In terms of export controls, the EU FAQs state that, if a covered item is exported from the EU to a third country and then re-exported to Russia, national competent authorities "may consider the EU exporter's failure to conduct adequate due diligence as a breach of the Sanctions Regulation. If the EU exporter knowingly and intentionally fails to conduct such due diligence, this can be considered as participation in a circumvention scheme."
1. The newly designated Belarusian entities are Bank Dabrabyt JSC, CJSC Belbizneslizing, Industrial-Commercial Private Unitary Enterprise Minotor-Service, JSC Transaviaexport Airlines, LLC Belinvest Engineering, and OJSC KB Radar-Managing Company Holding Radar System.
2. However, on March 25, the United Kingdom amended its March 24 designations to remove travel sanctions on the private or chartered aircrafts and vessels of two individuals, Eugene Shvidler and Oleg Yurievich Tinkov.

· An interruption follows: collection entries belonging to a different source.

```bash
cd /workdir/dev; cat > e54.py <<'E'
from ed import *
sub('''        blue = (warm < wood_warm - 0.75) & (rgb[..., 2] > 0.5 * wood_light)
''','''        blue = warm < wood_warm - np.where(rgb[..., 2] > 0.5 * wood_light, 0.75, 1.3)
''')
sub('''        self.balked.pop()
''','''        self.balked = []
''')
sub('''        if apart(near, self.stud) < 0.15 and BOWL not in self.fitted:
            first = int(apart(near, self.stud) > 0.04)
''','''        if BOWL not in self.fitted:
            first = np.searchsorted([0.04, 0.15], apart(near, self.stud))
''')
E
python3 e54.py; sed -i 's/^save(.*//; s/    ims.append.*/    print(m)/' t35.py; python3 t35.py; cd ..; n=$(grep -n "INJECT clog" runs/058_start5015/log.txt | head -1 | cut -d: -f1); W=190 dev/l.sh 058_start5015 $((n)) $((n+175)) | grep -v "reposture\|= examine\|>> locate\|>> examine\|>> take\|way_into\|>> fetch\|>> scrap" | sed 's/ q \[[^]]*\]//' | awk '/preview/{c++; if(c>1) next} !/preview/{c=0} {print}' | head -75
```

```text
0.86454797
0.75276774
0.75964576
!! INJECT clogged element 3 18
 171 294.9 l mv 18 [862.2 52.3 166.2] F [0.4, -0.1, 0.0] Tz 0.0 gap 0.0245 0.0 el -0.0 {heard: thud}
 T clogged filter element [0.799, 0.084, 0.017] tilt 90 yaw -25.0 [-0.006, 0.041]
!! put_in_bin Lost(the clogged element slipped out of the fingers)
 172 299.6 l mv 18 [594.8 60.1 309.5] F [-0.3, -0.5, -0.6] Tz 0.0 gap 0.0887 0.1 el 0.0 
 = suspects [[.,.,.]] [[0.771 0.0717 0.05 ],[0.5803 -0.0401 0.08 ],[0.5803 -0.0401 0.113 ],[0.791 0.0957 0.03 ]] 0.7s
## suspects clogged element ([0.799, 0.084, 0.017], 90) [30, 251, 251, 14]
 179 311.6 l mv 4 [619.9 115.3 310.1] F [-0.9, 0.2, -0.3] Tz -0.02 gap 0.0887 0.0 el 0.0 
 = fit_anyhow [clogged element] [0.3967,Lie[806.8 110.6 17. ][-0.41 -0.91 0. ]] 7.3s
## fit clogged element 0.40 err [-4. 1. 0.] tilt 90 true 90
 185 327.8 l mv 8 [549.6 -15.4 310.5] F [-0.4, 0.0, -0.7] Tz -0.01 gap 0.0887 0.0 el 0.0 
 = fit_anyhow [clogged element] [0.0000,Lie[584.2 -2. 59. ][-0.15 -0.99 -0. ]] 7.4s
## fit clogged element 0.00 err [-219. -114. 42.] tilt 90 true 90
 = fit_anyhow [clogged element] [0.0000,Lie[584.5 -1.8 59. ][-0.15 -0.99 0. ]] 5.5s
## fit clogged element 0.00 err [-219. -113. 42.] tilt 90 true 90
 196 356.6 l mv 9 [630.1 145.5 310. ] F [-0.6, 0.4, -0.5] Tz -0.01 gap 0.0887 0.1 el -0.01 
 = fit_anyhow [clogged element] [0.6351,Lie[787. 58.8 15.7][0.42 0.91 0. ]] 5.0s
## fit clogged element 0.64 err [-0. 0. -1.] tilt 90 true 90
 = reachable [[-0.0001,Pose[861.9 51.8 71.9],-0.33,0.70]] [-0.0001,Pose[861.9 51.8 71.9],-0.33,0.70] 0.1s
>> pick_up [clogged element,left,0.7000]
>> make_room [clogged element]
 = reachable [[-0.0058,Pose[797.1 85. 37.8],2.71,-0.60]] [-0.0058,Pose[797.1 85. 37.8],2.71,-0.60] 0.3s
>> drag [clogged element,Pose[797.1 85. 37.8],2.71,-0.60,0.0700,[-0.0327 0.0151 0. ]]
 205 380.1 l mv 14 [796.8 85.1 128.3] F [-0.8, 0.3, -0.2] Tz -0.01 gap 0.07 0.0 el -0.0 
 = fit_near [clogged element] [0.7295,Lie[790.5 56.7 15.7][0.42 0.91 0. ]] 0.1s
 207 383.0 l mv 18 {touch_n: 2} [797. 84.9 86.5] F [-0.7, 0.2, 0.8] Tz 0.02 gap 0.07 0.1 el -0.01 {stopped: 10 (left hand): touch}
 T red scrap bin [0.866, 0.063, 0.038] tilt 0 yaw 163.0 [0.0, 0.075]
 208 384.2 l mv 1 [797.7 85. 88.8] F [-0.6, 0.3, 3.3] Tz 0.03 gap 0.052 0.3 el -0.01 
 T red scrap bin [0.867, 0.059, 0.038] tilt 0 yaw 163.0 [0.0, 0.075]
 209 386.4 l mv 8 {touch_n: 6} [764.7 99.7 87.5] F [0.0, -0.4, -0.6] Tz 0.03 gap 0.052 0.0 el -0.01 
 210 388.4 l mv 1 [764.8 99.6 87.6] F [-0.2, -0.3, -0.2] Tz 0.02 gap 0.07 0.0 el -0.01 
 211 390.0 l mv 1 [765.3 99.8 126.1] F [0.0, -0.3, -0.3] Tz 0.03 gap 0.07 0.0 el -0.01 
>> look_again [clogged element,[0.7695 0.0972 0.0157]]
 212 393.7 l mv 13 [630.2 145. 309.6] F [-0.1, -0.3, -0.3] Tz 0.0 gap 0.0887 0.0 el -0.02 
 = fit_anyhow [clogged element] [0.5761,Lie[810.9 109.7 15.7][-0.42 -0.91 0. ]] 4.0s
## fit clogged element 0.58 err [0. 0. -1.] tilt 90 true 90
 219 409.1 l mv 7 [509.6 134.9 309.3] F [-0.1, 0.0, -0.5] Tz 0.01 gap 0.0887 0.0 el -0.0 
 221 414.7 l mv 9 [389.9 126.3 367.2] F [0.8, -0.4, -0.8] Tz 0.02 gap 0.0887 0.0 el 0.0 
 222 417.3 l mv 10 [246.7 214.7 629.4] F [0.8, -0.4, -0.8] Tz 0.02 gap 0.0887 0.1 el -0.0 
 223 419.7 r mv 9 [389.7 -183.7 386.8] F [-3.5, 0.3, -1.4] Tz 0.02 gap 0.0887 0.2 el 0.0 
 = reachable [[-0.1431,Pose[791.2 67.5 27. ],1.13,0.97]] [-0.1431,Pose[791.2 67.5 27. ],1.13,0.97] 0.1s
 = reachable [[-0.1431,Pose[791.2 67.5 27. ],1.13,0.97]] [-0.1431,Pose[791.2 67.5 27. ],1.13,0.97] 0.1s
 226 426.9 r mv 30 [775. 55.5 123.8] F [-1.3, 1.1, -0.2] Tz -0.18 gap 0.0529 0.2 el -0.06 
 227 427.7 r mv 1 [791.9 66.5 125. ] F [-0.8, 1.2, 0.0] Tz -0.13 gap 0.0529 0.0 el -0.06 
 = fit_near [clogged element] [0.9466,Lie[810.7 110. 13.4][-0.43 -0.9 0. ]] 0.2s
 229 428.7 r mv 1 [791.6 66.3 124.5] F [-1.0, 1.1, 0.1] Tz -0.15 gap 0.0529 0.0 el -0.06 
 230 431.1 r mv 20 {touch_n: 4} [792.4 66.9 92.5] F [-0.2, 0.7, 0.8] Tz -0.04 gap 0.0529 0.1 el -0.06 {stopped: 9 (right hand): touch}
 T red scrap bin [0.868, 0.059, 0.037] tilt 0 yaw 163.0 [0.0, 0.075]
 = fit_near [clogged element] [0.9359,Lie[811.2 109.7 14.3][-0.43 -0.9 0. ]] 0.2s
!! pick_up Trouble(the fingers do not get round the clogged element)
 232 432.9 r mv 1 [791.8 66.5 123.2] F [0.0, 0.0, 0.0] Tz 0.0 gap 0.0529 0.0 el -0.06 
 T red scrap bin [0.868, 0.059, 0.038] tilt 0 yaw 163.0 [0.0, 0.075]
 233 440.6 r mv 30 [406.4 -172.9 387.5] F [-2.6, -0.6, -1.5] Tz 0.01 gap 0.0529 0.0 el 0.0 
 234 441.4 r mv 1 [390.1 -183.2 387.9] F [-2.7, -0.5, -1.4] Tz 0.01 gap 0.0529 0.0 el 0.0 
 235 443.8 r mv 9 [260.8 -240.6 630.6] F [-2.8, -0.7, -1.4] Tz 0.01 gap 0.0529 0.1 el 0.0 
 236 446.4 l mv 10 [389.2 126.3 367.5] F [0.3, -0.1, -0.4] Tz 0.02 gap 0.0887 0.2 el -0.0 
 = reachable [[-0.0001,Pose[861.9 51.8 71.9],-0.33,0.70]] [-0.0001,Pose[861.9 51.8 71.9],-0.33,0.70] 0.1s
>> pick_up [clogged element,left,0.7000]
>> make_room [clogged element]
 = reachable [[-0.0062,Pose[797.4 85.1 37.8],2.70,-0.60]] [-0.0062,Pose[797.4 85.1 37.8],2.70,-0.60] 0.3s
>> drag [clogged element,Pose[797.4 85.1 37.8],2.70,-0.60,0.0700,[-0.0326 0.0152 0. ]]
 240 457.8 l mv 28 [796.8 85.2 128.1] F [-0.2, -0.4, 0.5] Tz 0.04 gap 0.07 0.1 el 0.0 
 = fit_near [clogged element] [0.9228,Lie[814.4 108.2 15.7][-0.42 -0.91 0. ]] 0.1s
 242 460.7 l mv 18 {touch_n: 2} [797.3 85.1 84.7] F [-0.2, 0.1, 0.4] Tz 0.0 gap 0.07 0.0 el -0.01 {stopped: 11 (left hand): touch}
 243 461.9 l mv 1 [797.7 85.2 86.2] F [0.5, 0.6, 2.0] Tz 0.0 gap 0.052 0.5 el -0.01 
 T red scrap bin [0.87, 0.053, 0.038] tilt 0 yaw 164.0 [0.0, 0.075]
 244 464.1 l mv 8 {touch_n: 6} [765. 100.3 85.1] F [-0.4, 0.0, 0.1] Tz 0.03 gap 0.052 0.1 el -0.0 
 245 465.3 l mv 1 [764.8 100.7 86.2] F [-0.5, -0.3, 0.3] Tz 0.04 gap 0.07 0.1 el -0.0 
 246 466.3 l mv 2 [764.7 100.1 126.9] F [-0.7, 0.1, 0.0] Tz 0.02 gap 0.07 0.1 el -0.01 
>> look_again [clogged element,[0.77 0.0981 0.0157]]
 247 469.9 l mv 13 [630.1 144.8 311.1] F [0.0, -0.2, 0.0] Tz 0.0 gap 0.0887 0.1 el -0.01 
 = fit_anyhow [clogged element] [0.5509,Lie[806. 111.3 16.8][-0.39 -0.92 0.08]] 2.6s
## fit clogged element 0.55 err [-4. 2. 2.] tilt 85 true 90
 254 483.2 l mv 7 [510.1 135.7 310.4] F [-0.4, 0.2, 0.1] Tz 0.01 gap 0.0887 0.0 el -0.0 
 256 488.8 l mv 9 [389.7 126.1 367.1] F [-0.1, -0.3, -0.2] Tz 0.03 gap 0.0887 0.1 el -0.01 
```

3. Alfa Bank was initially listed under sectoral (capital markets) restrictions on February 24, 2022.
4. Gazprombank and Russian Agricultural Bank have been subject to sectoral (capital markets) restrictions since 2014, as well as amended sectoral sanctions imposed on February 24, 2022.
5. See Commission Opinion of 8.6.2021 on the rebuttable presumption of making funds available to a listed person by virtue of ownership/control.
6. See, e.g., Article 12, Regulation 833/2014.
The content of this article is intended to provide a general guide to the subject matter. Specialist advice should be sought about your specific circumstances.